After 6 months in China, he wrote to his sister back in Minnesota. His letter, read by a voice actor, said:
[Pyzick] “When we came here I thought we would have lots of trouble and be real soldiers but so far it has been just the opposite. . . . We have a large ex-German castle as barracks . . . the interior of which is entirely finished with marble. . . . We have better accommodations here than we have in the U.S.”
[Narrator] Adding to their comfort, they lived 2 blocks from an English country club, which Pyzick and the other officers were allowed to use.
[Pyzick] “This is an ideal place. Swimming pools, tennis. … It is one of those large clubs for which one pays about a hundred dollars per month membership dues in the states…. I like China, and Tientsin in particular.”
[Narrator] No kidding. Under such circumstances, I’d love that position too!
BTW -- $100 per month in 1929 is about $1,500 per month today. That’s more expensive than Donald Trump’s Mar-a-Lago, which has yearly dues of $14,000 (after a $200,000 initial membership payment).
But back to Pyzick
[Pyzick] “As for war, we do not know anything about it . … [except what] we get out of the newspapers. . . . The front is . . . around Nanking and there is no probability of any fighting around here this year. . . . I have given up all hope of seeing any fighting here.”
[Narrator] Pyzick is referring to the Chinese Civil War, which broke out in August 1927, while he was stationed in China.
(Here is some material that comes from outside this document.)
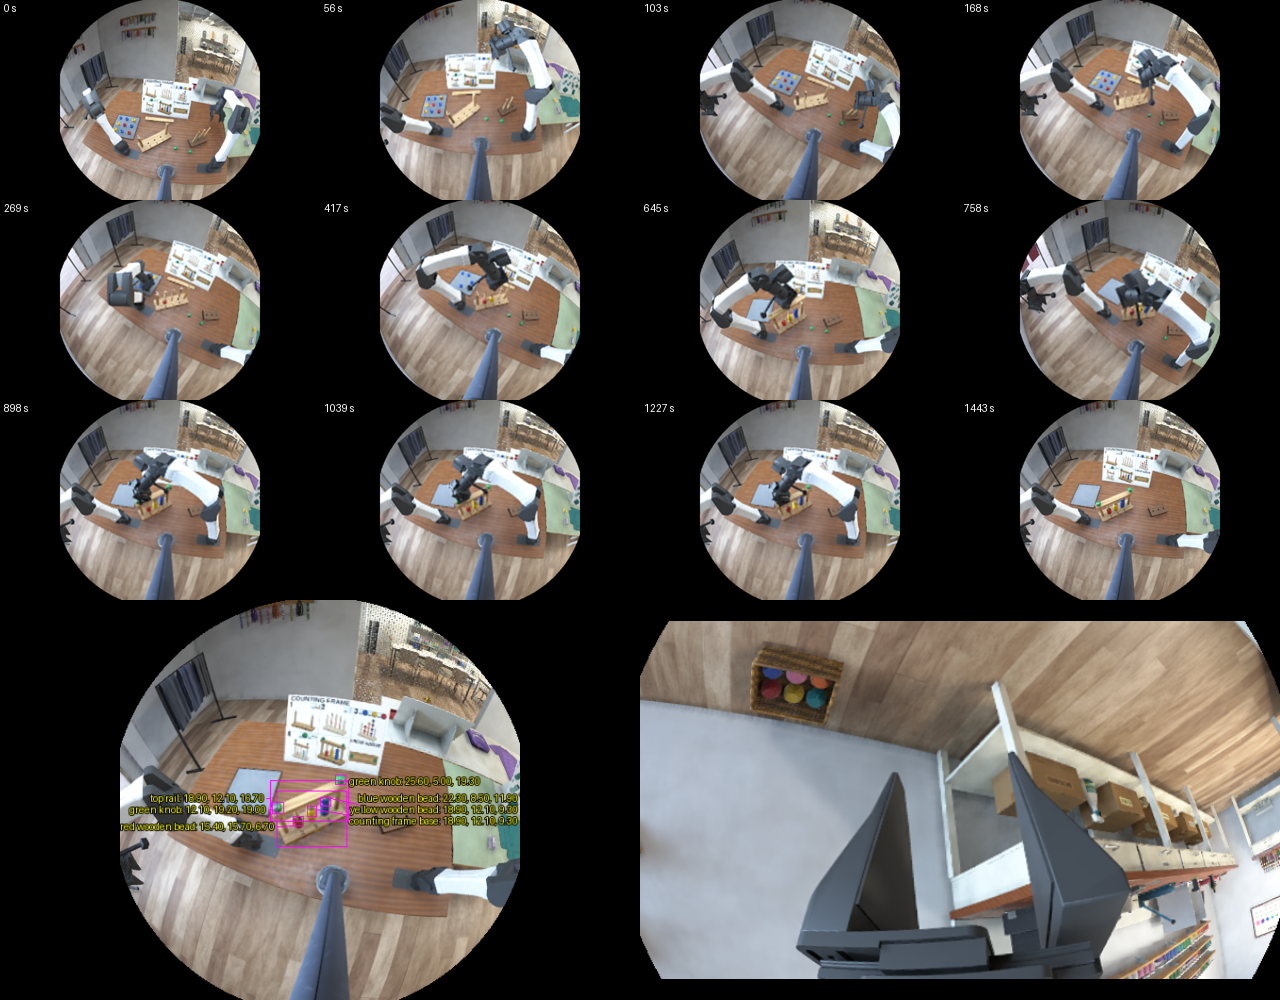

US Marines were stationed in Tientsin, Peking, and Shanghai to protect American citizens during this conflict. That Civil War would 20 years later, in 1947, lead to Communist take over of China.
About a year after writing this China letter, in October 1928, Pyzick learned he would be sent to Japan on a very selective assignment:
[Pyzick] (With excitement) “I do not know how it happened but I have been selected for what everyone believes the best possible detail in the Marine Corps and one for which only one officer is selected once every two years.”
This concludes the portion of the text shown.